— Я твоя жена, а не девочка на побегушках! Если твоей мамочке нужна помощь, то сам езжай и вкалывай там

— Свет, тут такое дело, маме надо помочь окна помыть на балконе, она сама уже не справляется. И продукты ей закупить на неделю, список большой. Съездишь сегодня?

Кирилл вошёл в кухню, уже одетый в домашние спортивные штаны и футболку, источающий расслабленность выходного дня. Он налил себе воды из фильтра, привычно не обращая внимания на жену, которая сидела за небольшим столом у окна, медленно отпивая свой утренний кофе.

Солнечные лучи, пробиваясь сквозь стекло, рисовали на скатерти причудливые узоры, но Светлана их, казалось, не замечала. Она медленно поставила чашку на блюдце, и тихий звон фарфора показался в утренней тишине оглушительным.

Это была далеко не первая подобная «просьба». Всё начиналось невинно, с мелочей: «Свет, захвати маме хлеба, когда пойдёшь в магазин», «Свет, можешь заскочить к маме, передать лекарства?».

Потом «мелочи» переросли в регулярные поездки через весь город за тяжёлыми сумками с продуктами, в генеральные уборки у свекрови, в мелкий ремонт, который, по мнению Анны Львовны, мог сделать только «кто-то молодой и с руками». Кирилл к матери почти не ездил. У него всегда находились неотложные дела, внезапная усталость или просто «неохота».

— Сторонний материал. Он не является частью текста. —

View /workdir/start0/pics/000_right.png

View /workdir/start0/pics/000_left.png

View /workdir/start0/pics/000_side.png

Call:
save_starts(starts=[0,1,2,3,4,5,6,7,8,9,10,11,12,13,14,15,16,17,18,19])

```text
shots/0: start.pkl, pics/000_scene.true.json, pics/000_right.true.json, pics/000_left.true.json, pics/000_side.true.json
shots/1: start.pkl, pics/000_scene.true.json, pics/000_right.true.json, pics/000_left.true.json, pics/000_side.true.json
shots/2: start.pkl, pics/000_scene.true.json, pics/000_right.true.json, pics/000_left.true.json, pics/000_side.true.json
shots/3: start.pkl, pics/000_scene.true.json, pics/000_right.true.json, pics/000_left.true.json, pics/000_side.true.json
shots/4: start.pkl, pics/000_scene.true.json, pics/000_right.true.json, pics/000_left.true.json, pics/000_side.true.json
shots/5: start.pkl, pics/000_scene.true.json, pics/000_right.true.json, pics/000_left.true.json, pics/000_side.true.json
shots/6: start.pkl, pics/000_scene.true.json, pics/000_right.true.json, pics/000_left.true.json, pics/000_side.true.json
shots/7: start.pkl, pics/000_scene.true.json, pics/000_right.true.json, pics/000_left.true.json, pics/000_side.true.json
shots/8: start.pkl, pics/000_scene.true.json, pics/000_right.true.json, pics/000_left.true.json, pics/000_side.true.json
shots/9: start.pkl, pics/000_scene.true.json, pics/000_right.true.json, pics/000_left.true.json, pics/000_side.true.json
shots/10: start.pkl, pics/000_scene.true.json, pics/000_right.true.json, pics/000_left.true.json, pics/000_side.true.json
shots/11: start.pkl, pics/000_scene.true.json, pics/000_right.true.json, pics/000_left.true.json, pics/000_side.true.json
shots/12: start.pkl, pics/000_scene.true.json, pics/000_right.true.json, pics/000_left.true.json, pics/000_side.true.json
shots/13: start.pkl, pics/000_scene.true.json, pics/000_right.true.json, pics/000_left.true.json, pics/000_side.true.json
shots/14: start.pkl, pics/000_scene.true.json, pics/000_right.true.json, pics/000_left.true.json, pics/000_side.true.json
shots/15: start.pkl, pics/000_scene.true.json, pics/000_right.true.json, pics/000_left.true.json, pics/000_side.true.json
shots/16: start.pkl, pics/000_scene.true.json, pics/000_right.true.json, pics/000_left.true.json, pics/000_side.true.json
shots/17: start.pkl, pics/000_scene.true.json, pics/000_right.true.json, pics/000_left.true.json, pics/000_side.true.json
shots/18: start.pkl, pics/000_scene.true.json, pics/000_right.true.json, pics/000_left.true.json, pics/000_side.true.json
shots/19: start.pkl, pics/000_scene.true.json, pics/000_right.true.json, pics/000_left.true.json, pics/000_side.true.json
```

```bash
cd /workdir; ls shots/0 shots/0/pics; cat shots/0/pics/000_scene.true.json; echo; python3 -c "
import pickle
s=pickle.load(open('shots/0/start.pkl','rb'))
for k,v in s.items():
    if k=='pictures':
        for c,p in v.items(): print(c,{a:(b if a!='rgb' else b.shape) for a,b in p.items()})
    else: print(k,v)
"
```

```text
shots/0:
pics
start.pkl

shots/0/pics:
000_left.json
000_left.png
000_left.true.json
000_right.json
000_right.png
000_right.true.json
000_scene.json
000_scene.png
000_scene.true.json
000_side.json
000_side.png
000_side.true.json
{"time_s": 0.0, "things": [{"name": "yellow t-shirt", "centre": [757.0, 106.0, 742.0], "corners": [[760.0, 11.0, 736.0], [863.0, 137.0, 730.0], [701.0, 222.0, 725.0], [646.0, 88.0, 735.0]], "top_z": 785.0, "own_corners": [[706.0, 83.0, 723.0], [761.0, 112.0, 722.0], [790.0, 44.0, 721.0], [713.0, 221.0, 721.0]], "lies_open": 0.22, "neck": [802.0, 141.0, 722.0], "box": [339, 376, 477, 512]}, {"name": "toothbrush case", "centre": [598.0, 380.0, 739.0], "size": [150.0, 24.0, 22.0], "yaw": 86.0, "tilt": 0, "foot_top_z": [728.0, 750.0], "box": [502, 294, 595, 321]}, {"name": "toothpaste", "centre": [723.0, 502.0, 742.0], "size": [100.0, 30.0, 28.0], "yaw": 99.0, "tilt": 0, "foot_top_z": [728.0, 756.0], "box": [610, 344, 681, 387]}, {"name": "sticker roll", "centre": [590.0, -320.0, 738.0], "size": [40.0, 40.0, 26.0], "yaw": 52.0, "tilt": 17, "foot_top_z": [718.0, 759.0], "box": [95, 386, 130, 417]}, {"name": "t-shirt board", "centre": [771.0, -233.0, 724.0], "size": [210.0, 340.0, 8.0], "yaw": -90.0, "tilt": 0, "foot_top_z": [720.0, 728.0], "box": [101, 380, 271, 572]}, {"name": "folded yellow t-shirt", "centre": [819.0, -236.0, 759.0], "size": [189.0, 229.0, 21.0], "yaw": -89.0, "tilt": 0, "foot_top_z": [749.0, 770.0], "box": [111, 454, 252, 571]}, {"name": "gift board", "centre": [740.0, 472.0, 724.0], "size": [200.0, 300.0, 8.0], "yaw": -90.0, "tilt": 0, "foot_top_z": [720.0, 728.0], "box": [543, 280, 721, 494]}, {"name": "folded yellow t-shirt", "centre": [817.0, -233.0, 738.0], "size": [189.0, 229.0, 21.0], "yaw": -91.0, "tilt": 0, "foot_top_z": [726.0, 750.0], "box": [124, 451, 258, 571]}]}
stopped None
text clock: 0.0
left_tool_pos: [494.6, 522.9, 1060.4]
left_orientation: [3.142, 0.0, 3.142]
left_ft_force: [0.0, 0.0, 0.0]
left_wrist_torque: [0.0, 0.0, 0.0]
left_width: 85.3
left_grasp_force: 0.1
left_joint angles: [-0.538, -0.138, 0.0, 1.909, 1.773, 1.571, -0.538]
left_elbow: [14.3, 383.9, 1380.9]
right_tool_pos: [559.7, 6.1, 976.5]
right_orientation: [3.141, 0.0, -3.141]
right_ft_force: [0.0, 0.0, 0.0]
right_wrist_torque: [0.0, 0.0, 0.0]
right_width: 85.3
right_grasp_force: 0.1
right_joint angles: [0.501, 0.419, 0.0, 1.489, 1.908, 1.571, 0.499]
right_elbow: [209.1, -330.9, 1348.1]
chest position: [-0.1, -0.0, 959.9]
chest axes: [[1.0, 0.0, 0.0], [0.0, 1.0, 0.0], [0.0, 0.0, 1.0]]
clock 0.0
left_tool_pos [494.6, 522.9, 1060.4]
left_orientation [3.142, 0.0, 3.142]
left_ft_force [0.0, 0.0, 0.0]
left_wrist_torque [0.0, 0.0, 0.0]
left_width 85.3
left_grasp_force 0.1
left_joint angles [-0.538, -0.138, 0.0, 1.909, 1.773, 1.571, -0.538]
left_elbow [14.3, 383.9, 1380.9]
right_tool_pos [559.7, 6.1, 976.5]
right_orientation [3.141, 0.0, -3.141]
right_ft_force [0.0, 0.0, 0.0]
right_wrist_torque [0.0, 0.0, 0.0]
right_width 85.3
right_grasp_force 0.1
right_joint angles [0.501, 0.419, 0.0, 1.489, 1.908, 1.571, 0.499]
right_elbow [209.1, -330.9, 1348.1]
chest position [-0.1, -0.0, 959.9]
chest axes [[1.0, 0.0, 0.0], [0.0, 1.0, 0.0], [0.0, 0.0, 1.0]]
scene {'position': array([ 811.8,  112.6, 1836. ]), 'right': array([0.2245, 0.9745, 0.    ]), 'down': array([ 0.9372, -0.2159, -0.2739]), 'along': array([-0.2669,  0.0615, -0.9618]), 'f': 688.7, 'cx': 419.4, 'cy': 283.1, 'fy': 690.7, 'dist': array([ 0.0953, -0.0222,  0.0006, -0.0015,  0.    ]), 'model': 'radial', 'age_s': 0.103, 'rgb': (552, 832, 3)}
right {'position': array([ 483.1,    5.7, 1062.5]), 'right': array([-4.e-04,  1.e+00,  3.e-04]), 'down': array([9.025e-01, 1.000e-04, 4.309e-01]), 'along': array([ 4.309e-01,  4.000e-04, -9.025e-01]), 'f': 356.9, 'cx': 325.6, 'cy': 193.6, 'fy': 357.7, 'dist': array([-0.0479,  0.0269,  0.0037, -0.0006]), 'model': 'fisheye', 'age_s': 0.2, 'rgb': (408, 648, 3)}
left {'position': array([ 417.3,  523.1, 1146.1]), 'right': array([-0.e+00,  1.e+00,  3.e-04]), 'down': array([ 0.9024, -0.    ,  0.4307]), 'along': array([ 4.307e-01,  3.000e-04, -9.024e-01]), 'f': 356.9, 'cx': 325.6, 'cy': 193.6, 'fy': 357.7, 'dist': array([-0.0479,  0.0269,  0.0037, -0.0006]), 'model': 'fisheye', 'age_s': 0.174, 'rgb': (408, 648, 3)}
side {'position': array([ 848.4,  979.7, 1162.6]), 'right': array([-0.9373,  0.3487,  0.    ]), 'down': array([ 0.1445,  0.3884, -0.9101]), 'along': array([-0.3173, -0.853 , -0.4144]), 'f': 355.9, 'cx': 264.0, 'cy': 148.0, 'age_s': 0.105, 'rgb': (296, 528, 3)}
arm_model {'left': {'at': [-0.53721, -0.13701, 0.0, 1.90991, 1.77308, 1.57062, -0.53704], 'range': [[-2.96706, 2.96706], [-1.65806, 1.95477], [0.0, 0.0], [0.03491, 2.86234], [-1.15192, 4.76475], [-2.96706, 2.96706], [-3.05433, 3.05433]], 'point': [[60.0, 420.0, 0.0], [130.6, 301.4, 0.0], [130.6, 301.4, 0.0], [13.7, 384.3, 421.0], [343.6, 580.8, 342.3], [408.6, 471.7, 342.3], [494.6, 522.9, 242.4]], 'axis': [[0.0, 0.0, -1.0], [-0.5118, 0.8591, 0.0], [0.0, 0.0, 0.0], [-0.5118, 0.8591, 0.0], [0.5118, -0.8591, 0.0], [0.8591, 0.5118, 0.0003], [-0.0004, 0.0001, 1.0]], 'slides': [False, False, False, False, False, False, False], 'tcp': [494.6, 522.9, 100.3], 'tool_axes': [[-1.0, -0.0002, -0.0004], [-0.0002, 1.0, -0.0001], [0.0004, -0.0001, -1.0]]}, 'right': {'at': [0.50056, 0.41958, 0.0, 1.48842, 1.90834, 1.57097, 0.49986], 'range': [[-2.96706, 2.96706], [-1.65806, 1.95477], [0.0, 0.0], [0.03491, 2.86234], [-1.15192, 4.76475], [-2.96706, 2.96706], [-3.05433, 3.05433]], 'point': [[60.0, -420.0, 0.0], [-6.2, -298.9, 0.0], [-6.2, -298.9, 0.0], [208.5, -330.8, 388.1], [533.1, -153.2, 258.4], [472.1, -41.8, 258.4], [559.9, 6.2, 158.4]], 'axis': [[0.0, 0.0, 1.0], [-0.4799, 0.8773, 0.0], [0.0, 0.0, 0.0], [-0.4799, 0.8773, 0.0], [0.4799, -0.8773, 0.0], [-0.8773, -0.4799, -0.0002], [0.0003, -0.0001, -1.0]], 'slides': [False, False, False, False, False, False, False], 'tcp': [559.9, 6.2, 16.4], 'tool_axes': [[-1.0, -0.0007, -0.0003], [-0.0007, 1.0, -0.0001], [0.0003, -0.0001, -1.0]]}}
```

«Ну ты же всё равно свободна», — обычно бросал он, и Светлана, вздохнув, ехала. Ехала, тащила, мыла, чинила, выслушивая бесконечные жалобы Анны Львовны на здоровье, на цены, на соседей и, исподволь, на то, что «Кирюше так тяжело работается, а ты бы могла ему побольше помогать».

— Кирилл, — её голос был на удивление спокоен, но в нём слышалась непривычная, холодная сталь, от которой он даже слегка повернул голову в её сторону. — Кажется, я уже говорила тебе. Я твоя жена, а не персональная помощница для твоей мамы, и уж тем более не бесплатная домработница.

Если Анне Львовне так необходима помощь, особенно с мытьём окон на седьмом этаже и закупкой продуктов на неделю, почему ты сам к ней не поедешь? У тебя же сегодня такой же выходной, как и у меня. Или ты забыл?

Кирилл опешил. Он моргнул, словно не расслышал или не понял смысла сказанного. Вода в его стакане дрогнула. Обычно такие разговоры, если и случались, заканчивались её тихим согласием после непродолжительных уговоров.

— Ну… я думал, ты… — он замялся, подыскивая слова, и привычно нахмурил брови, изображая недоумение. — Это же несложно для тебя, правда? Женские дела, опять же… Окна помыть, продукты выбрать – ты в этом лучше разбираешься.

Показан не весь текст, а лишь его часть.